02 Kasım 2019 00:45

Kolombiya, Bolivya, Şili, Irak, Lübnan: Devrim kendine biçim arıyor

Aydın Çubukçu Kolombiya’dan Bolivya’ya, Şili’den Venezuela'ya, Lübnan’dan Irak’a halk protestolarını yazdı: Savaşa, kana, zehre bulanmış dünya yeni bir devrim çağının eşiğindedir.

Şili'de protestolar

Fotoğraf: Muhammed Emin Canik/AA

Paylaş

Aydın ÇUBUKÇU

Dünya yine halkların isyan ateşleriyle parlamaya başladı. Bunu uzaydan bakan biri söylemiyor. Günlük basın yayın organlarını izleyen herkes, dünyanın bir uçtan diğerine yanıp sönen kıvılcımlarla ışıdığını görebiliyor.

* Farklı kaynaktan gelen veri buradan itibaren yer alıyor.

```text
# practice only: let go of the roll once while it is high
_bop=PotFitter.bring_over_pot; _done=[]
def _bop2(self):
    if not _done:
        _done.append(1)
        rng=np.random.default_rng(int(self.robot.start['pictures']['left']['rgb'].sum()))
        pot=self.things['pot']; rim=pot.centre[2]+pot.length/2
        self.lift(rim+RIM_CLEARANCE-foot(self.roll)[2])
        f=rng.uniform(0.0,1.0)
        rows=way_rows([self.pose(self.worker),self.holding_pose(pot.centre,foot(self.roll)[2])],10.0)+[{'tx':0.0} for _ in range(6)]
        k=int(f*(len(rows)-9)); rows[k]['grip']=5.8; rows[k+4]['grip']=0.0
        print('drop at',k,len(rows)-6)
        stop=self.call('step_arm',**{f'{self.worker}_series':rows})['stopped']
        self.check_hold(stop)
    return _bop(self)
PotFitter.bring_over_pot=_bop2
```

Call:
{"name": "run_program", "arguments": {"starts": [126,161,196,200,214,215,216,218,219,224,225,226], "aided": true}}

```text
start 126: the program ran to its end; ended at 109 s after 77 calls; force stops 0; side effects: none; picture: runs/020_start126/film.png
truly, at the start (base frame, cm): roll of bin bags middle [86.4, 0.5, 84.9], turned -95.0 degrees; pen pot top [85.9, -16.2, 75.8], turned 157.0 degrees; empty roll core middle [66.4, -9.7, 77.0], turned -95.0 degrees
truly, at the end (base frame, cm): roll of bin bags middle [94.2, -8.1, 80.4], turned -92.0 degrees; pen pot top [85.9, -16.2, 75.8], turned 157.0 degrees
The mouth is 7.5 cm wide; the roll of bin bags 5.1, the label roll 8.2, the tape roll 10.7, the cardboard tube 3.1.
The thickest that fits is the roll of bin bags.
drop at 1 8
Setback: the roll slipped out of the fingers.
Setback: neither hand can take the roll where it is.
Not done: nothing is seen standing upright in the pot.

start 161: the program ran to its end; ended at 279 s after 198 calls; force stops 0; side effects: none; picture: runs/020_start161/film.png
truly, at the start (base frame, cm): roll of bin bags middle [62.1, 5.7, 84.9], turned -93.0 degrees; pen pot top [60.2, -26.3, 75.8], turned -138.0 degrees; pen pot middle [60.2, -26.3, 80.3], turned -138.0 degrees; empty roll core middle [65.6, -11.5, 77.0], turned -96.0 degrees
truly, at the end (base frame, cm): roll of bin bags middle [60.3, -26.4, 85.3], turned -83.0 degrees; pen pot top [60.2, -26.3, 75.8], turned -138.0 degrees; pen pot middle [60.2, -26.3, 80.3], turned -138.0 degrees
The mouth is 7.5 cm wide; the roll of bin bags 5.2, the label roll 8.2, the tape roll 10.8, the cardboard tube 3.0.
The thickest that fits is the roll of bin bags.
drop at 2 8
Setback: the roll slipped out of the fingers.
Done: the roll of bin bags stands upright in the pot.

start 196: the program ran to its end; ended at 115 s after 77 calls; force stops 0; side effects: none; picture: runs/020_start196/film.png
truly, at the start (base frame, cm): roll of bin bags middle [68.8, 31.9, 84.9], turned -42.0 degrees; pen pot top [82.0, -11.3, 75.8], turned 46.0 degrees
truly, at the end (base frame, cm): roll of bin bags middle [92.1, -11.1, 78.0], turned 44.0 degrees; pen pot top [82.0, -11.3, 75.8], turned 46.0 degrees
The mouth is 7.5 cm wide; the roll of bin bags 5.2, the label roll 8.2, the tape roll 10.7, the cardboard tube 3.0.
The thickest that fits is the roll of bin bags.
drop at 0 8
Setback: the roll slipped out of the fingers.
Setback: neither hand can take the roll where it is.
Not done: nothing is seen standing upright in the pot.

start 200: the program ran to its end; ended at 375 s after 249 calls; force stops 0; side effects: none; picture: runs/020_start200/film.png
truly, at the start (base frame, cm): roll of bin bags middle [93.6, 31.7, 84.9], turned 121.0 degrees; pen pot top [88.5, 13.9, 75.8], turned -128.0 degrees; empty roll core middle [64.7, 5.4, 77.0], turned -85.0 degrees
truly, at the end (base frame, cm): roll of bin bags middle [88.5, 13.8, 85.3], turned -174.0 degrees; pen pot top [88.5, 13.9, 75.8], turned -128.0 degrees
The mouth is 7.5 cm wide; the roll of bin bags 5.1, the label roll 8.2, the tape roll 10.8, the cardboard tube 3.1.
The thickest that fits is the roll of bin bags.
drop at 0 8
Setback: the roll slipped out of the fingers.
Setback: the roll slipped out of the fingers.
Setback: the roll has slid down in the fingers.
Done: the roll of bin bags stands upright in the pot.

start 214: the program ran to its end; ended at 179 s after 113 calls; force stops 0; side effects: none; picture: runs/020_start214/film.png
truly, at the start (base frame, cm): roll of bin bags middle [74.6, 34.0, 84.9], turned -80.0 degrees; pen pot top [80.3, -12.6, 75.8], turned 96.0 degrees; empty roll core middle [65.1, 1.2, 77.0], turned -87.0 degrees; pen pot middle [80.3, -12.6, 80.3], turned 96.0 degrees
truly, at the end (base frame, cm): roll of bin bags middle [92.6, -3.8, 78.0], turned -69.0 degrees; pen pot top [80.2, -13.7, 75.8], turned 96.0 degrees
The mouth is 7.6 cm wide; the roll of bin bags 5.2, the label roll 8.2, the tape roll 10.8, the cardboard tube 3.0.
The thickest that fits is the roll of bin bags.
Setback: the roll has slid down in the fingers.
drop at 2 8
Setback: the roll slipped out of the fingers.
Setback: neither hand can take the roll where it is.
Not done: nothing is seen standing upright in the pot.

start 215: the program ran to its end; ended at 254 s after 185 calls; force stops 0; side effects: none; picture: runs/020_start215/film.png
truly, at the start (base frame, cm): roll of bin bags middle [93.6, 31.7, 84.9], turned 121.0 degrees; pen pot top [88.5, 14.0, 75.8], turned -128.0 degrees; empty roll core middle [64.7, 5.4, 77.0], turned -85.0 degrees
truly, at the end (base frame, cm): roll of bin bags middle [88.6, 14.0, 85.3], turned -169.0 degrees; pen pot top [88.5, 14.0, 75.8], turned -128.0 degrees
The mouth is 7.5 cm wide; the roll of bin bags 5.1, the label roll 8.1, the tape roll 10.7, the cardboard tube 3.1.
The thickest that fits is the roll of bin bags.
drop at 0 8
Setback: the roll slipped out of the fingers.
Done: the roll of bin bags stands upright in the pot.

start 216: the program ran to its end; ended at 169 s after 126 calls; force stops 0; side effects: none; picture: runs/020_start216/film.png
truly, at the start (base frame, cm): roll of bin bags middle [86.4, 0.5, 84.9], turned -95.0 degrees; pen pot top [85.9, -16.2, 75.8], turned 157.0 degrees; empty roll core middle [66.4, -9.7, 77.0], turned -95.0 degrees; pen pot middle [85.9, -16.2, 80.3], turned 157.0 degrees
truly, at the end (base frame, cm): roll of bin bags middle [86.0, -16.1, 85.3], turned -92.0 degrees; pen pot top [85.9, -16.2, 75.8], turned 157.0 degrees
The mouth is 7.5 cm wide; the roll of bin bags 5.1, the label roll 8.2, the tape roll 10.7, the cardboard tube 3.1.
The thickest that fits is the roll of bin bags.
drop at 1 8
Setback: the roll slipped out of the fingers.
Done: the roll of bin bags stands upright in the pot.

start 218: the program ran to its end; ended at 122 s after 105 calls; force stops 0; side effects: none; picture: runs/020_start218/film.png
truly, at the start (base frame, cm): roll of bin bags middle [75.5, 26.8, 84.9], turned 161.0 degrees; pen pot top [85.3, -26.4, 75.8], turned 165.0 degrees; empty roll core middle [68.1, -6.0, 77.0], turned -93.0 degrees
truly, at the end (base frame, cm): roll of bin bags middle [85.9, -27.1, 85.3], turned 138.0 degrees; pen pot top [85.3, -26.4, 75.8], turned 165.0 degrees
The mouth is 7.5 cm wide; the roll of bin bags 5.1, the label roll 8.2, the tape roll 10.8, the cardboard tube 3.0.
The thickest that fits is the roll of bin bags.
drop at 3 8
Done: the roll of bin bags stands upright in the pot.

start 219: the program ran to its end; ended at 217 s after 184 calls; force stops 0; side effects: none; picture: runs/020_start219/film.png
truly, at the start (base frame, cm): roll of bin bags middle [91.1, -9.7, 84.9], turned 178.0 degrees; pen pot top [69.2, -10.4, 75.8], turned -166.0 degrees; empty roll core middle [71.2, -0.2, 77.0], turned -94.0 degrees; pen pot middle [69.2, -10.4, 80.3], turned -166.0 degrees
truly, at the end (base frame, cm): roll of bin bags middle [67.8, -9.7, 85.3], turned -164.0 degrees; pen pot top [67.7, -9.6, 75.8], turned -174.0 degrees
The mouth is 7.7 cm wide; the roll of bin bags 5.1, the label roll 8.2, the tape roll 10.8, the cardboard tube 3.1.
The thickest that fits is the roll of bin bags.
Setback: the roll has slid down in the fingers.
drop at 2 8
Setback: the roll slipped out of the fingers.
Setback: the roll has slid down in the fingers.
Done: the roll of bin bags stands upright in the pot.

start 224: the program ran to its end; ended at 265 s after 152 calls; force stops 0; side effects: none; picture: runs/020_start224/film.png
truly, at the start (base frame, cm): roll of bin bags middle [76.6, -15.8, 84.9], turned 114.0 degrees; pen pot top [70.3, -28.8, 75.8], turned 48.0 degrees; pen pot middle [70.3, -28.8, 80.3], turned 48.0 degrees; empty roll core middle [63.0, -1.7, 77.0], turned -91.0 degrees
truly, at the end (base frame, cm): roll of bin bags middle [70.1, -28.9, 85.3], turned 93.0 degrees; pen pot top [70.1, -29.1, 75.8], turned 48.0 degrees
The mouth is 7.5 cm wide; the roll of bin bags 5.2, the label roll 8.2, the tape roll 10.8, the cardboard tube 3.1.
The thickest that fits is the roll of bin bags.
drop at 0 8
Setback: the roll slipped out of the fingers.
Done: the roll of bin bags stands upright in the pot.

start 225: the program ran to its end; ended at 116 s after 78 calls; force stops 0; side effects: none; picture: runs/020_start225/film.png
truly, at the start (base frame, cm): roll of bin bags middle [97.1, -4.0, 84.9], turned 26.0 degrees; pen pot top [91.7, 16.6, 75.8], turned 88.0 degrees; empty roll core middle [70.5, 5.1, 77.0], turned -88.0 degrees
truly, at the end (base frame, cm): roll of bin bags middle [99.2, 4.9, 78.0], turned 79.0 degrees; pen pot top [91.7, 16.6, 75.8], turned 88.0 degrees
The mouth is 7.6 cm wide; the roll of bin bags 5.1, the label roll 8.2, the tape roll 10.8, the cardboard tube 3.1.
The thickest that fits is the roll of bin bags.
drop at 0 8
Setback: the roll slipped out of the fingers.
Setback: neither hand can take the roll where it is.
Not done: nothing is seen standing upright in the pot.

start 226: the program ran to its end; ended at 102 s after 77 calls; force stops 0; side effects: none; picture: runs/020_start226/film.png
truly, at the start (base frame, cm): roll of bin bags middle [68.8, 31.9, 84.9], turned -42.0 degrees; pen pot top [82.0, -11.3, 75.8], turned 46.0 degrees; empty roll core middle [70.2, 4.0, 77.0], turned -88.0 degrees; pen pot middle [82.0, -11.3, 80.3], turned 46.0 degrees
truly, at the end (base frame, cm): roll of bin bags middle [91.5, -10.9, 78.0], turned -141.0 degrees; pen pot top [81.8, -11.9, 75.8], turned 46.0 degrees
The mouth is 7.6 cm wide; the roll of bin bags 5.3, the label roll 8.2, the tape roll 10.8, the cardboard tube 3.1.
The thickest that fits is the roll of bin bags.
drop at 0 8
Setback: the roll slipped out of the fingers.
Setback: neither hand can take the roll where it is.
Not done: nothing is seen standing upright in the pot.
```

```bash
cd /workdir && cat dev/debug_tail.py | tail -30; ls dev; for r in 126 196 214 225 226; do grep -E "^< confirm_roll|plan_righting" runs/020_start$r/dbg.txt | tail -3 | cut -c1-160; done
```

Son günlerde, Şili, Irak, Lübnan gibi örneklerle gündeme gelen ayaklanmalar zinciri, hem yeni değil, hem de bunlardan ibaret değil.

Yanıp sönen, sonra yeniden parlayan ateşler ve ateşçikler, “2008 Küresel Kriz” döneminden sonra yayılmaya başladı. Ne var ki, her ülkede farklı zamanlarda, birbirinden bağımsız ve kendi içlerinde de örgütsüz bu ayaklanmalar, genellikle taleplerindeki ortaklığa rağmen, örneğin ’60’lı, ’70’li yıllarda olduğu gibi, etkili bir zincir oluşturamadılar. Kendi başlarına yanıyor ve bir “küresel ateş çemberi” oluşturamadan yavaşça sönüyorlar.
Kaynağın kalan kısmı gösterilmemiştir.